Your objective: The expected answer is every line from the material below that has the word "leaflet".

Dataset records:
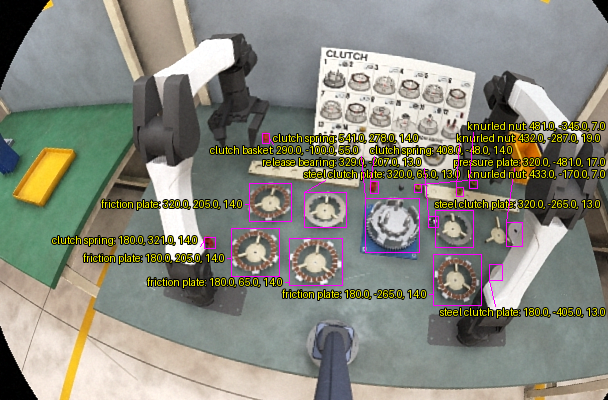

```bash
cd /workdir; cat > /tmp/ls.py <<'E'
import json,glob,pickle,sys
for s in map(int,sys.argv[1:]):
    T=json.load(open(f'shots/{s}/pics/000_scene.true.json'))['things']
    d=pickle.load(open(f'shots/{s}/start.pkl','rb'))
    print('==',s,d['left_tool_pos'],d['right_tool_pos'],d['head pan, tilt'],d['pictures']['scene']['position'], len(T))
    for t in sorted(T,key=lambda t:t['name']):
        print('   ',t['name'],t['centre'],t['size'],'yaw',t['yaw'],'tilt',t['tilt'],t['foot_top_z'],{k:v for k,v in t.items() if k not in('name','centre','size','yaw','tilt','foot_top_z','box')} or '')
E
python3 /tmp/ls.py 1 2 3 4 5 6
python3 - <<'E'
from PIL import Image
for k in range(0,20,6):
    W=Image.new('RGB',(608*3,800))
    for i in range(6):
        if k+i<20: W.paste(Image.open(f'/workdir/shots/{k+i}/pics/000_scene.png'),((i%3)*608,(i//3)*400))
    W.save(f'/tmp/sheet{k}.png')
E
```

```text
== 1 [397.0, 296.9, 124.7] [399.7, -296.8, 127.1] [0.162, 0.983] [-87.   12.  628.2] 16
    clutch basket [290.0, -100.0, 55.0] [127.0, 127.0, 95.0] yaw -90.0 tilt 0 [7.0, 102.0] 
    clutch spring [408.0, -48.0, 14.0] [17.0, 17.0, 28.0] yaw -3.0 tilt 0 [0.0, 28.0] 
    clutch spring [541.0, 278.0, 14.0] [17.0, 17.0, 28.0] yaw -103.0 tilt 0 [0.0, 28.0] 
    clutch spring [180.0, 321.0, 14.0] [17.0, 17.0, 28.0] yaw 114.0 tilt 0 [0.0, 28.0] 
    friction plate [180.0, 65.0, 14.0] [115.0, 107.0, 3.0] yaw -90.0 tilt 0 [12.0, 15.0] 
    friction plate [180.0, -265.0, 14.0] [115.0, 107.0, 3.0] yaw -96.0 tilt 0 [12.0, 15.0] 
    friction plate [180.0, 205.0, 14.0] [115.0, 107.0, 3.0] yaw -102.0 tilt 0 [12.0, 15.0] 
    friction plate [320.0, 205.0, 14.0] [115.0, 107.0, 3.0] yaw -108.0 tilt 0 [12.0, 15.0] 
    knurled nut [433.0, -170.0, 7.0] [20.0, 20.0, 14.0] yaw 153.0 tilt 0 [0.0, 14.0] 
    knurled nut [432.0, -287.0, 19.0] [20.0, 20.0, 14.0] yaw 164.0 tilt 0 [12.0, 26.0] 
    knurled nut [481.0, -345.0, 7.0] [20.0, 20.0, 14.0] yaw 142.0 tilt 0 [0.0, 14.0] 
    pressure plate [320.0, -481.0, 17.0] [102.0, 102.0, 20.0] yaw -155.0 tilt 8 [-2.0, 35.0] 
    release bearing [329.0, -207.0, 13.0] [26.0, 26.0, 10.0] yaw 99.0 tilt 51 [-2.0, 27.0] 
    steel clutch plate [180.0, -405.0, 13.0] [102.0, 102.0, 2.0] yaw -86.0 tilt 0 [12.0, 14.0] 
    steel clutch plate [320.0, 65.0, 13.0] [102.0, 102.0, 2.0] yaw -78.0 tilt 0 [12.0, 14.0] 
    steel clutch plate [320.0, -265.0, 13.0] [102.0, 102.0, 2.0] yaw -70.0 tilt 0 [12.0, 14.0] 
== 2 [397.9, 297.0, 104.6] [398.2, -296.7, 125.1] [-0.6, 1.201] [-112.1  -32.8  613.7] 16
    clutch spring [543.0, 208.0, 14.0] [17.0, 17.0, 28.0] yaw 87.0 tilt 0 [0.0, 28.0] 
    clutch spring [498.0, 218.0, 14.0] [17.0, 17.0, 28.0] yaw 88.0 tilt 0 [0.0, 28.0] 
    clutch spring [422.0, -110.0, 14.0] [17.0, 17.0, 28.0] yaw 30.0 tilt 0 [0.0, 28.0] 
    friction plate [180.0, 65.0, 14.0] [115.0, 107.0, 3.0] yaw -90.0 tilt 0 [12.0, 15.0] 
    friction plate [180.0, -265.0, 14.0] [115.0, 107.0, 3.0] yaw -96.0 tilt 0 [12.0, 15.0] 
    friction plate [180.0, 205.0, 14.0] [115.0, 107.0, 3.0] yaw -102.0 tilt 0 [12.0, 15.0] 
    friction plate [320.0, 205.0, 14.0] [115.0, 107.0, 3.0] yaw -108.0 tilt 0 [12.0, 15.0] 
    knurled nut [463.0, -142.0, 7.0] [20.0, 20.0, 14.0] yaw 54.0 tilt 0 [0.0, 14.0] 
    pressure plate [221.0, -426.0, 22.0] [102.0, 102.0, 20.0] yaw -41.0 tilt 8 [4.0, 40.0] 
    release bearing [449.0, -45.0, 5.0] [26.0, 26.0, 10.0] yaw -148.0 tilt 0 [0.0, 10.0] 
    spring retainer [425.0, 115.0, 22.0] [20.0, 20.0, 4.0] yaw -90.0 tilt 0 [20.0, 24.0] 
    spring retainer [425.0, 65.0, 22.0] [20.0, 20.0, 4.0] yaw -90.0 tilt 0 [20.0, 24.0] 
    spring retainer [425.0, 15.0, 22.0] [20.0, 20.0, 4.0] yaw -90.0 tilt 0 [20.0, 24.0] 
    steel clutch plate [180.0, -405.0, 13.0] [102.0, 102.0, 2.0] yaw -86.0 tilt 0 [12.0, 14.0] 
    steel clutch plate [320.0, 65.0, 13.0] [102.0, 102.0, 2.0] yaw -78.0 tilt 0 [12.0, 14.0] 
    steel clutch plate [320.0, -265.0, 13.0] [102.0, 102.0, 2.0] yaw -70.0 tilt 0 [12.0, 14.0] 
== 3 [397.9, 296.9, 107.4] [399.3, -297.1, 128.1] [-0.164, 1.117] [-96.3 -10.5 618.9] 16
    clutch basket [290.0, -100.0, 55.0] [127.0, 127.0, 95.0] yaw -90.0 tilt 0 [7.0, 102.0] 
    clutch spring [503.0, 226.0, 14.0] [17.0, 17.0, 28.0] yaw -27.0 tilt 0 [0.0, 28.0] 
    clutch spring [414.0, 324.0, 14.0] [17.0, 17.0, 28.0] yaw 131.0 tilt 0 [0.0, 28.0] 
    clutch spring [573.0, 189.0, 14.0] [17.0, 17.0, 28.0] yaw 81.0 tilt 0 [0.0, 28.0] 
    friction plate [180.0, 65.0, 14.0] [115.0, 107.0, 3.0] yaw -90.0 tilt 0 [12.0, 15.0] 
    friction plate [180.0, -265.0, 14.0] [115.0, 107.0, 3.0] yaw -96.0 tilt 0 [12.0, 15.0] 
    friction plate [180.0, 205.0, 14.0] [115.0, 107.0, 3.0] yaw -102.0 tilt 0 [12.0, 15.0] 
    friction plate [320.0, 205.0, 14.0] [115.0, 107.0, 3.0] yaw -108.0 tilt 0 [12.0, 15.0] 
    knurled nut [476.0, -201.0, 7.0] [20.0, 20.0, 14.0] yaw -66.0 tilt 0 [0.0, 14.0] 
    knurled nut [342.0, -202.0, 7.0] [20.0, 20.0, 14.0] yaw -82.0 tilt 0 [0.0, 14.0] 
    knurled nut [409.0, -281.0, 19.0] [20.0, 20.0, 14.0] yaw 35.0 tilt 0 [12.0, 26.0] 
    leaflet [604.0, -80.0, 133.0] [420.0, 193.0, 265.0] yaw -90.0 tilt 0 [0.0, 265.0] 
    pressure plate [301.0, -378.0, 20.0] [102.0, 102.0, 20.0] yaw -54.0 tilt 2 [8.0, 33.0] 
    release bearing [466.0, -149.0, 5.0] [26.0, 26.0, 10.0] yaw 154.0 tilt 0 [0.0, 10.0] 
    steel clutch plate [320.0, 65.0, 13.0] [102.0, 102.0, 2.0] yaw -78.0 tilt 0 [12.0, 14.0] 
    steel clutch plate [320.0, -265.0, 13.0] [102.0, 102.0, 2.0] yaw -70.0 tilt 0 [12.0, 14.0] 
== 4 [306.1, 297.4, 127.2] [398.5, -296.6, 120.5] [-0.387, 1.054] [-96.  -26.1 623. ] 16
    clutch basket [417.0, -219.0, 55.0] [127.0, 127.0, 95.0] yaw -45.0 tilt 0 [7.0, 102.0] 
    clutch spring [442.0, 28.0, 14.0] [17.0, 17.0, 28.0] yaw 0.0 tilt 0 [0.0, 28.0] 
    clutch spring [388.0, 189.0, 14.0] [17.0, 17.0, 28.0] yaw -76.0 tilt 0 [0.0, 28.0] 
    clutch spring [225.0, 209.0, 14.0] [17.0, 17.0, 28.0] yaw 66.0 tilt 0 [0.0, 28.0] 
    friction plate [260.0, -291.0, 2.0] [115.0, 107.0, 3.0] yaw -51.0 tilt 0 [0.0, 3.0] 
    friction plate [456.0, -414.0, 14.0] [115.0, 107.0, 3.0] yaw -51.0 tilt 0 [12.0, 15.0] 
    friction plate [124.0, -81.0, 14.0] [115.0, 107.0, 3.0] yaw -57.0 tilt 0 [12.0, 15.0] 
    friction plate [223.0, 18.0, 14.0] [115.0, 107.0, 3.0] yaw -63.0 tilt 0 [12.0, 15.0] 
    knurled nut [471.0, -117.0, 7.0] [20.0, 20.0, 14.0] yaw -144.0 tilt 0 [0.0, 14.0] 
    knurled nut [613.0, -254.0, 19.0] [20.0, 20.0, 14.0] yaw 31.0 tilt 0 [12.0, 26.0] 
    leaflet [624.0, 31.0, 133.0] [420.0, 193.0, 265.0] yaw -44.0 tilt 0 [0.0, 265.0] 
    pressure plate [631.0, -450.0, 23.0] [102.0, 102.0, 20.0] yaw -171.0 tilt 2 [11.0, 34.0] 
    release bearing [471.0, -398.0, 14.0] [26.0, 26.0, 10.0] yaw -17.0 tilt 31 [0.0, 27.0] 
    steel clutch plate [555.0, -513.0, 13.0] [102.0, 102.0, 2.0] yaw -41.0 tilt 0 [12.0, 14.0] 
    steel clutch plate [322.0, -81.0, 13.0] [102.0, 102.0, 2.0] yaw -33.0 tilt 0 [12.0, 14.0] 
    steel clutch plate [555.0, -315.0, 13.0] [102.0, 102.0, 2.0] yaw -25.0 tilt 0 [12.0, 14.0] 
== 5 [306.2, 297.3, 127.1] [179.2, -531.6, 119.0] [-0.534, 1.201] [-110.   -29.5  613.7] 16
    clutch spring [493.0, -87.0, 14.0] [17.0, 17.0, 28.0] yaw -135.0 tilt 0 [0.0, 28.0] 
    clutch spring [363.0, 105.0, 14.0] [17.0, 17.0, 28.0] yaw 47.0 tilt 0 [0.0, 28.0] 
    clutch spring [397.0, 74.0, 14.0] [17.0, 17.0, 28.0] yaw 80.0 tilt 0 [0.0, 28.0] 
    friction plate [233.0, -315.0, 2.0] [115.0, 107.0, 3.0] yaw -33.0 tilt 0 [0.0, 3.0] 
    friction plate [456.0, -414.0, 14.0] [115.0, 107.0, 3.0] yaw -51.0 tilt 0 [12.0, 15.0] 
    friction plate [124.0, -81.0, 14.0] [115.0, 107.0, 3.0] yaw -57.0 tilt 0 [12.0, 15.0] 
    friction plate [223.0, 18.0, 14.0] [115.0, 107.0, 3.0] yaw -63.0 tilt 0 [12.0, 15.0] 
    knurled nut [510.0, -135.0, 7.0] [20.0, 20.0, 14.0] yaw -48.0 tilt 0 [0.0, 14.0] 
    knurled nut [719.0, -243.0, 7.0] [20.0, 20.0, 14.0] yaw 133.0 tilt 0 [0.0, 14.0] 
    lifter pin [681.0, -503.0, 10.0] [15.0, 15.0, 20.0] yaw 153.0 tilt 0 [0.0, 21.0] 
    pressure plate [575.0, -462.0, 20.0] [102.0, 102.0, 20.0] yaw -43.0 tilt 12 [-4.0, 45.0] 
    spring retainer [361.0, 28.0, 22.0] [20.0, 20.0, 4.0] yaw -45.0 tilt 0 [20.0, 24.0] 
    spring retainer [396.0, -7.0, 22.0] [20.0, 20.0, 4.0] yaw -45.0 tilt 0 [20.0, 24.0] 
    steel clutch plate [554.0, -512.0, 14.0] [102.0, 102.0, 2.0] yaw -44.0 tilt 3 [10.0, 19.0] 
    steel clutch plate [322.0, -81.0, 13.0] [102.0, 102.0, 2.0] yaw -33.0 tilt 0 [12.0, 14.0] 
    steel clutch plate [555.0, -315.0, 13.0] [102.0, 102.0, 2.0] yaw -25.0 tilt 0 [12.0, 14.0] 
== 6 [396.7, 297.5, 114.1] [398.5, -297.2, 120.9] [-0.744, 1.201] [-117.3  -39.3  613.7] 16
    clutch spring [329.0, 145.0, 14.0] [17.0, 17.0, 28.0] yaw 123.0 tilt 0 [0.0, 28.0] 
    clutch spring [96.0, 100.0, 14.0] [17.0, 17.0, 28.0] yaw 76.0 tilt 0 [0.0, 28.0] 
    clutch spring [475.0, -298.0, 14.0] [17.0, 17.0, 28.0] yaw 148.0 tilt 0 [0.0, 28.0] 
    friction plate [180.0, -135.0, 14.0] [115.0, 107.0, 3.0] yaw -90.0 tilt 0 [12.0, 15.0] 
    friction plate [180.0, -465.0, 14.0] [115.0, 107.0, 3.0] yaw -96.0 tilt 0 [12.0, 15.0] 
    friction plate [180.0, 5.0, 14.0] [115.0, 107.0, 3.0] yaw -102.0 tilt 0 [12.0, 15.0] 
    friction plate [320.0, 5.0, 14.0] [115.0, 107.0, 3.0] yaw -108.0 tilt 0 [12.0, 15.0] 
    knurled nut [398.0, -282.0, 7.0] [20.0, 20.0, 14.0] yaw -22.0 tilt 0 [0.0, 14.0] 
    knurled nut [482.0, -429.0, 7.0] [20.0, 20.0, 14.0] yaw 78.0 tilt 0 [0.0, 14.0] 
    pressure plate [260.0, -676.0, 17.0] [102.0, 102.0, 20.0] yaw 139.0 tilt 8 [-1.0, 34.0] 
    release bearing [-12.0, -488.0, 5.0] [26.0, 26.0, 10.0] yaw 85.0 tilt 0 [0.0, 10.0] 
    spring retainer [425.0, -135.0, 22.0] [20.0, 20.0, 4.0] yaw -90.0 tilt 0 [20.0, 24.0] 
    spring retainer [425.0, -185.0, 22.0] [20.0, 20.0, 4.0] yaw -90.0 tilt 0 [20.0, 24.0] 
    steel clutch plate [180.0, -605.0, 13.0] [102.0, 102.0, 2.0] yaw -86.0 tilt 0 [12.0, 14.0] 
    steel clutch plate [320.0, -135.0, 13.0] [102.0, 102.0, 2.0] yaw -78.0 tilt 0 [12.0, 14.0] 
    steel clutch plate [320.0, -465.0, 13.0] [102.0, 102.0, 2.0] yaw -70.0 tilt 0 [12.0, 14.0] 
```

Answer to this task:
    leaflet [604.0, -80.0, 133.0] [420.0, 193.0, 265.0] yaw -90.0 tilt 0 [0.0, 265.0] 
    leaflet [624.0, 31.0, 133.0] [420.0, 193.0, 265.0] yaw -44.0 tilt 0 [0.0, 265.0] 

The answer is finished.